Monday, June 5, 2017

Intricacies of Late Season Snowpack Statistics

The snowpack in the central Wasatch is going fast as temperatures sit well above average for this time of year, offering up a good opportunity for lessons in the intricacies of snowpack statistics.  

The graph below shows the snowpack water equivalent at the Snowbird SNOTEL site for this season (green line) compared to last season (red line), average (blue), and median (magenta).  I have added a dashed line during a period of missing data in late May and early June this season.  

Source CBRFC (My dashed line).  
Let's take a closer look at the graph from May through July.  As of midnight today (June 5), the snowpack water equivalent was 22 inches, which is 140% of median.  That sounds remarkably fat.  However, snowpack statistics can be very deceptive in the spring when the melt rates are fast.  Another way to look at it is that 22 inches is only 2 days behind the median.  Basically, we sit at the median for June 3rd, which doesn't sound anywhere near as impressive.  

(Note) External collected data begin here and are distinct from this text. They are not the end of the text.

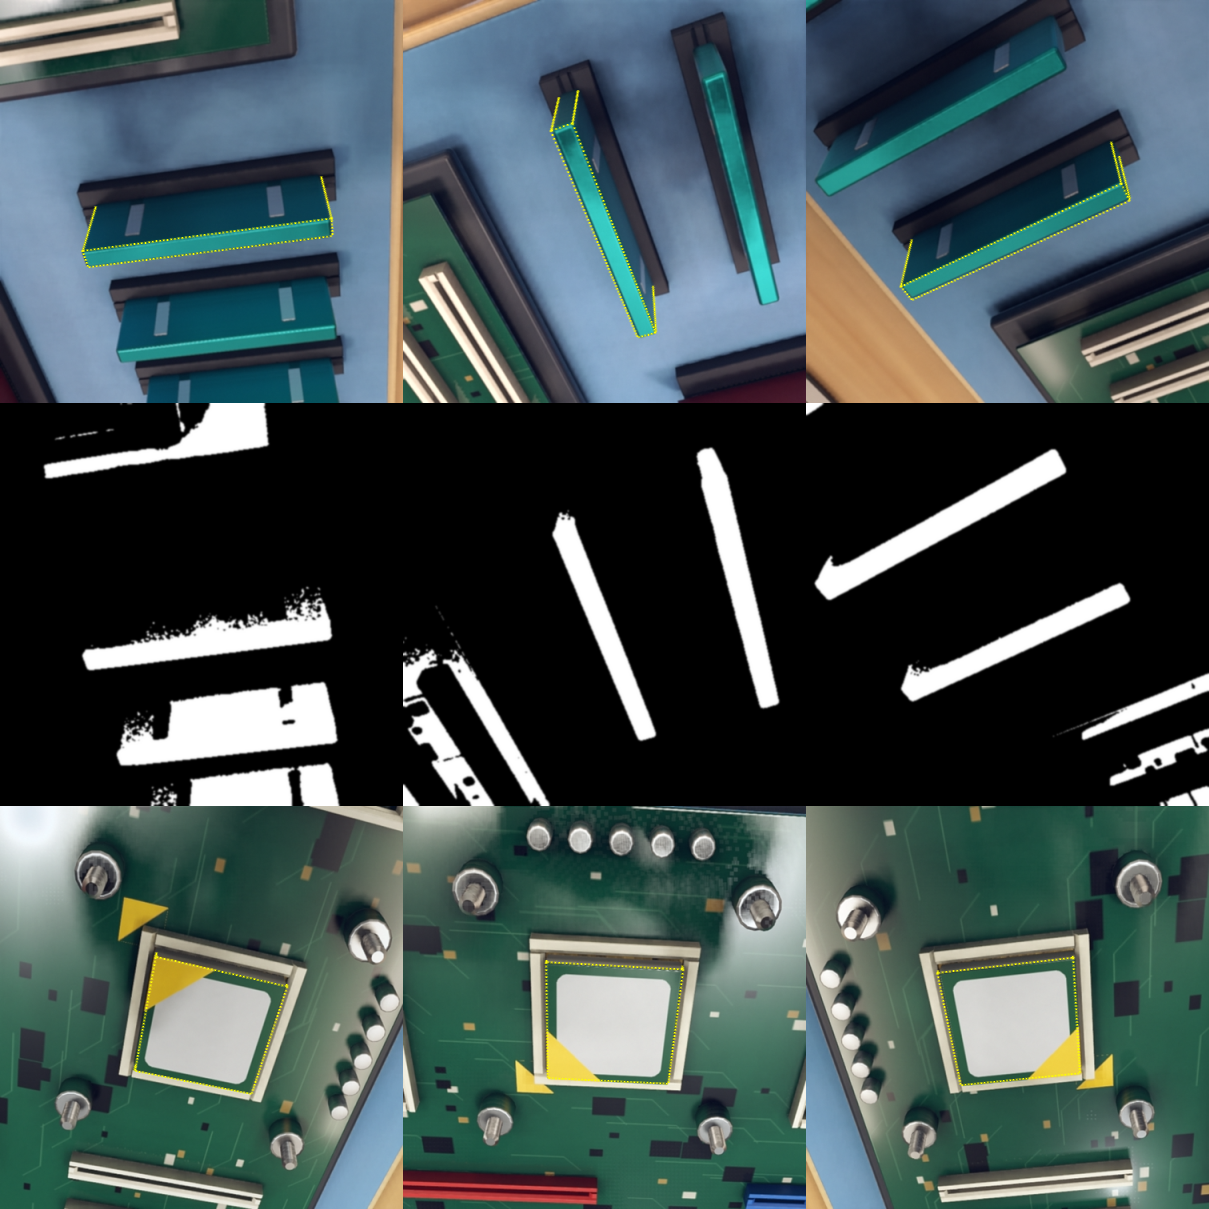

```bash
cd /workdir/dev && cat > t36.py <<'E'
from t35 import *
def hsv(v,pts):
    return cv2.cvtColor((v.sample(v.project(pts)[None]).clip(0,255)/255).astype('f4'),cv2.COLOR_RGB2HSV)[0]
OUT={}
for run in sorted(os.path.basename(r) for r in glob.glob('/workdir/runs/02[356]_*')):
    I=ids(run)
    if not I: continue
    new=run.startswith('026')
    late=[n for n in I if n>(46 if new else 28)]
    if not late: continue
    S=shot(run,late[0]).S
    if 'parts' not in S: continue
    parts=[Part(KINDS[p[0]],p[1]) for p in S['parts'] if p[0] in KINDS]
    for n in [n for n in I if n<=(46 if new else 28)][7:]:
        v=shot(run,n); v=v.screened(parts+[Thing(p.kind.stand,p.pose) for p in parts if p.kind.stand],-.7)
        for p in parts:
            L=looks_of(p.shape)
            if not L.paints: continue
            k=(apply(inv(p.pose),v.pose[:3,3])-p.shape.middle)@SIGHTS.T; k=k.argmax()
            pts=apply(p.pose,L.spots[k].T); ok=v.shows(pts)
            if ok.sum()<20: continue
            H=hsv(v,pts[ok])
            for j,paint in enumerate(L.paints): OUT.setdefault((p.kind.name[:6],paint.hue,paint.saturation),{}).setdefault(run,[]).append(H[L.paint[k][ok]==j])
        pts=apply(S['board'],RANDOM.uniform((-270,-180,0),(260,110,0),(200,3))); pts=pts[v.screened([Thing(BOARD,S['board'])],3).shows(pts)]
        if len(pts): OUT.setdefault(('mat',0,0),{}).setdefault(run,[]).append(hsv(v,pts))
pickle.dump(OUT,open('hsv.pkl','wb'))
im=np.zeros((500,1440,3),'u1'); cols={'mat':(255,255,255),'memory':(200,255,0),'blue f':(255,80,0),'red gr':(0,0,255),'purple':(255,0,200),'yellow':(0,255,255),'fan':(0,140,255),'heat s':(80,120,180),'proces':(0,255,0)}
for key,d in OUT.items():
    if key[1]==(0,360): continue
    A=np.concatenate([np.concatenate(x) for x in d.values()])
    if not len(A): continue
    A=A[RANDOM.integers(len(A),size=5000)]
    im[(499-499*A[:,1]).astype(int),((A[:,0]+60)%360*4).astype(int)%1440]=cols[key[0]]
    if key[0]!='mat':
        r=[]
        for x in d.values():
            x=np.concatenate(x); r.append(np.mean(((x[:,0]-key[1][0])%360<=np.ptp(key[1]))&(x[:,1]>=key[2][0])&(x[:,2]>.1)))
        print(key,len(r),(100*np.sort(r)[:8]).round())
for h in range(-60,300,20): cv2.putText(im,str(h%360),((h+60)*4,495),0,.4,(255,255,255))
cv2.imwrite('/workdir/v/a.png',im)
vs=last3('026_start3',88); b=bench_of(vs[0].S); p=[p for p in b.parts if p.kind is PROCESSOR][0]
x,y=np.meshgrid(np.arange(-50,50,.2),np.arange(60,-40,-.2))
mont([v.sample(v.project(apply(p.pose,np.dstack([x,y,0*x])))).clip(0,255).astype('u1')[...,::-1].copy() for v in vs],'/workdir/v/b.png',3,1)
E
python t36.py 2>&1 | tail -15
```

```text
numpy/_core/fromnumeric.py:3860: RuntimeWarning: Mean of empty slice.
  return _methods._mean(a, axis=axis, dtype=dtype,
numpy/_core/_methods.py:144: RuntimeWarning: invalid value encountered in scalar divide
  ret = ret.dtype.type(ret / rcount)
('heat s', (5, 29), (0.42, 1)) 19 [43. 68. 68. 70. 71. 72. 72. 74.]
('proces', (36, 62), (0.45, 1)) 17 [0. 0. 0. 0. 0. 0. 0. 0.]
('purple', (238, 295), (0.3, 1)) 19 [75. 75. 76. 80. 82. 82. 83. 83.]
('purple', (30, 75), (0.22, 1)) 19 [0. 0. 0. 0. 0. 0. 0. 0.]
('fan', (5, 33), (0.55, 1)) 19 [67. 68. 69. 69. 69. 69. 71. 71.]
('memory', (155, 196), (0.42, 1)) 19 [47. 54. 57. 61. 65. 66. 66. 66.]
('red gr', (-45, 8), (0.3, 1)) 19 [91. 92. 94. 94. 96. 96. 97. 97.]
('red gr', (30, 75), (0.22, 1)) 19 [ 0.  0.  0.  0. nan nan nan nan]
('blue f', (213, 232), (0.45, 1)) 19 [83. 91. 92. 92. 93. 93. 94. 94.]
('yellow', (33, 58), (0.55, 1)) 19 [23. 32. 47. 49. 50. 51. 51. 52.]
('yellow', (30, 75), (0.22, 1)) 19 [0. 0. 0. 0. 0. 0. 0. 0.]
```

Also evident in the plot above are important differences between median and average that arise late in the snow season.  The median is the point in the middle of the distribution of past observations.  For example, the median snowpack water equivalent for today is 15.8 inches.  Half of the seasons on record on this date were above that amount, half were below.  Starting yesterday, however, the average exceeds the median and the difference between the two grows with time.  "Average" may represent the mathematical mean, but it does not represent a typical snowpack.  

This is because there are a small number of years with fat snowpacks and many years with scant or non-existent snowpacks in late June.  As a result, the average strongly weighted by a small number of fat years (94/95, 04/05, 10/11 you know who you are).  June 18 represents the date at this site on which at least half of the years have no snow, but July 11 is the first day that the average is zero (no snow in any season at this site).  Saying that July 11 is the "average" date that the snowpack is gone is misleading.  Probably all but one year had no snow on that day. 

Real estate suffers from similar statistical oddities.   The average sale price in a neighborhood can be highly skewed by a small number of homes being sold at very high or very low values.  The median is in the middle of the distribution.  Trends in "average" home sales can be highly deceptive for this reason, especially in smaller neighborhoods that features a wide range of home types and sizes.  

The Snowbird SNOTEL has been losing about 2 inches of water equivalent a day for the past 5 days.  At that rate the site will lose almost half of its remaining snowpack by next Saturday morning.